The point that is being discussed is whether utimes/setAccessTime allows 
setting the time to any user-specified value or whether it sets it to current 
time on namenode. I still vote for allowing an user to set any access time... 
this is what POSIX does and it allows restore utilities to use a standard API. 
From Raghu's comments, it appears to me that he is +1 on it too. 

>So to me it makes more sense to introduce a new create method with FileStatus 
>of the existing file as a parameter or a 
> copy method with an option to replicate FileStatus fields.

I do not  like the idea of having a custom API as described above.

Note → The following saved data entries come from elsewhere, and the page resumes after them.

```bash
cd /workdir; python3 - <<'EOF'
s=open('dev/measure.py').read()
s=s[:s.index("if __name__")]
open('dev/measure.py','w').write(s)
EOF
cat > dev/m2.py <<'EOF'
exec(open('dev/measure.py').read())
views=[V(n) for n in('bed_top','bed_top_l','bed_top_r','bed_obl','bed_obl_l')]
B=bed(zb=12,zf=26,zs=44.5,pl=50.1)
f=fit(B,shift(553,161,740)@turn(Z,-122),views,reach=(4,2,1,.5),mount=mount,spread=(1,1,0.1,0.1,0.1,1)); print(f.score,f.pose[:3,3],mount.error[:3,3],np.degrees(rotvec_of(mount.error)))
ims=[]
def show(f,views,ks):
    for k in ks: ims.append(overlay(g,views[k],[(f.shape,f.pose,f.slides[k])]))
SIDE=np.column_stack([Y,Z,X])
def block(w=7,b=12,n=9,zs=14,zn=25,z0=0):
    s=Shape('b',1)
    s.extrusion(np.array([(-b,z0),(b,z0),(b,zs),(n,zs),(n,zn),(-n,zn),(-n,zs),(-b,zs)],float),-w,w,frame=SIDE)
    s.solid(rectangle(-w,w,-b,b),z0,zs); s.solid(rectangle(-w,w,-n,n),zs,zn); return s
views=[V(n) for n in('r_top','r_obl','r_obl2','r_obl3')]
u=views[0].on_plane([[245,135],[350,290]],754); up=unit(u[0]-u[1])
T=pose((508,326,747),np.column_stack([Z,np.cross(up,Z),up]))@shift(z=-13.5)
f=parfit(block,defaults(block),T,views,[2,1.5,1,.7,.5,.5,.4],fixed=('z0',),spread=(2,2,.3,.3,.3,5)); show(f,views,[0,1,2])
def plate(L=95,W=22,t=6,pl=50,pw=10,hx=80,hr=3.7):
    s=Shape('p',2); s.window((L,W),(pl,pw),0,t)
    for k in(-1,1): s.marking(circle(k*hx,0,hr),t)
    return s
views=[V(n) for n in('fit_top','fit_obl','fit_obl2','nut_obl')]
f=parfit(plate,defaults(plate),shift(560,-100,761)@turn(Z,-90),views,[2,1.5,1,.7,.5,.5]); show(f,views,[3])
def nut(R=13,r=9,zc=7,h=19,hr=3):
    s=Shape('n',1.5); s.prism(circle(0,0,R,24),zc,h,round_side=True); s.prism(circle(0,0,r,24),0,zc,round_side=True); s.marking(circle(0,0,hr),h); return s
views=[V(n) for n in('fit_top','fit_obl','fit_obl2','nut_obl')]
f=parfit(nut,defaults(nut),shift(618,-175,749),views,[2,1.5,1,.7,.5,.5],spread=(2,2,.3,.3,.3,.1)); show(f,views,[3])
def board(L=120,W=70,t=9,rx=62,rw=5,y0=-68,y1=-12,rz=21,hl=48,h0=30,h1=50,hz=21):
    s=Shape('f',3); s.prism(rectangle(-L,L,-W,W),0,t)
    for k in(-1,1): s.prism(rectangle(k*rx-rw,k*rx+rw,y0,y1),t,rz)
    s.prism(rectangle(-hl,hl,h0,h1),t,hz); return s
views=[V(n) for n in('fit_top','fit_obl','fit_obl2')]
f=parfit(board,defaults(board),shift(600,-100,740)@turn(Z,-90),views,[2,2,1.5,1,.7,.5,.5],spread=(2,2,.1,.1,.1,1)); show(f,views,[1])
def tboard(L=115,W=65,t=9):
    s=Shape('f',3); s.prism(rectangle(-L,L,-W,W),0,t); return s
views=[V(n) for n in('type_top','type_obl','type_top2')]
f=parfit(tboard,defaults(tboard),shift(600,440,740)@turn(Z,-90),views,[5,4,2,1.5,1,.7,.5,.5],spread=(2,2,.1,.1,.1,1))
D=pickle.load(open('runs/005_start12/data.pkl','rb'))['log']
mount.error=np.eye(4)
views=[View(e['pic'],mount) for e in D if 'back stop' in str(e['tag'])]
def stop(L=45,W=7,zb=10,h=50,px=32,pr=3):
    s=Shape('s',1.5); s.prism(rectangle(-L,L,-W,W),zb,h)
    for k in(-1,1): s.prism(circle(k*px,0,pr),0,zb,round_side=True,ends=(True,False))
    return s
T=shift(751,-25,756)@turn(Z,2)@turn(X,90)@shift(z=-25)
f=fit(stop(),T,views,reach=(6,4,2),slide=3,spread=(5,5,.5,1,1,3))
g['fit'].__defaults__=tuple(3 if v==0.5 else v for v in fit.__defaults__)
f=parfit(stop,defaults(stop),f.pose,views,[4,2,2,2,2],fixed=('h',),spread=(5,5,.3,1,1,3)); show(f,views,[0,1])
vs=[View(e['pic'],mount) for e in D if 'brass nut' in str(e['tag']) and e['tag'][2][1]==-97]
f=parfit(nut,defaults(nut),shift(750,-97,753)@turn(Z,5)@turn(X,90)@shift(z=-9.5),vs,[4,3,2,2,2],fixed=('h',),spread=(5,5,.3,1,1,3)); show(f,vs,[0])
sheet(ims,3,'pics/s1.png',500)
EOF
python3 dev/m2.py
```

> access times of HDFS files
> --------------------------
>
>                 Key: HADOOP-1869
>                 URL: https://issues.apache.org/jira/browse/HADOOP-1869
>             Project: Hadoop Core
>          Issue Type: New Feature
>          Components: dfs
>            Reporter: dhruba borthakur
>            Assignee: dhruba borthakur
>             Fix For: 0.19.0
>
>         Attachments: accessTime1.patch, accessTime4.patch, accessTime5.patch
>
>
> HDFS should support some type of statistics that allows an administrator to 
> determine when a file was last accessed. 
> Since HDFS does not have quotas yet, it is likely that users keep on 
> accumulating files in their home directories without much regard to the 
> amount of space they are occupying. This causes memory-related problems with 
> the namenode.
> Access times are costly to maintain. AFS does not maintain access times. I 
> thind DCE-DFS does maintain access times with a coarse granularity.
> One proposal for HDFS would be to implement something like an "access bit". 
> 1. This access-bit is set when a file is accessed. If the access bit is 
> already set, then this call does not result in a transaction.
> 2. A FileSystem.clearAccessBits() indicates that the access bits of all files 
> need to be cleared.
> An administrator can effectively use the above mechanism (maybe a daily cron 
> job) to determine files that are recently used.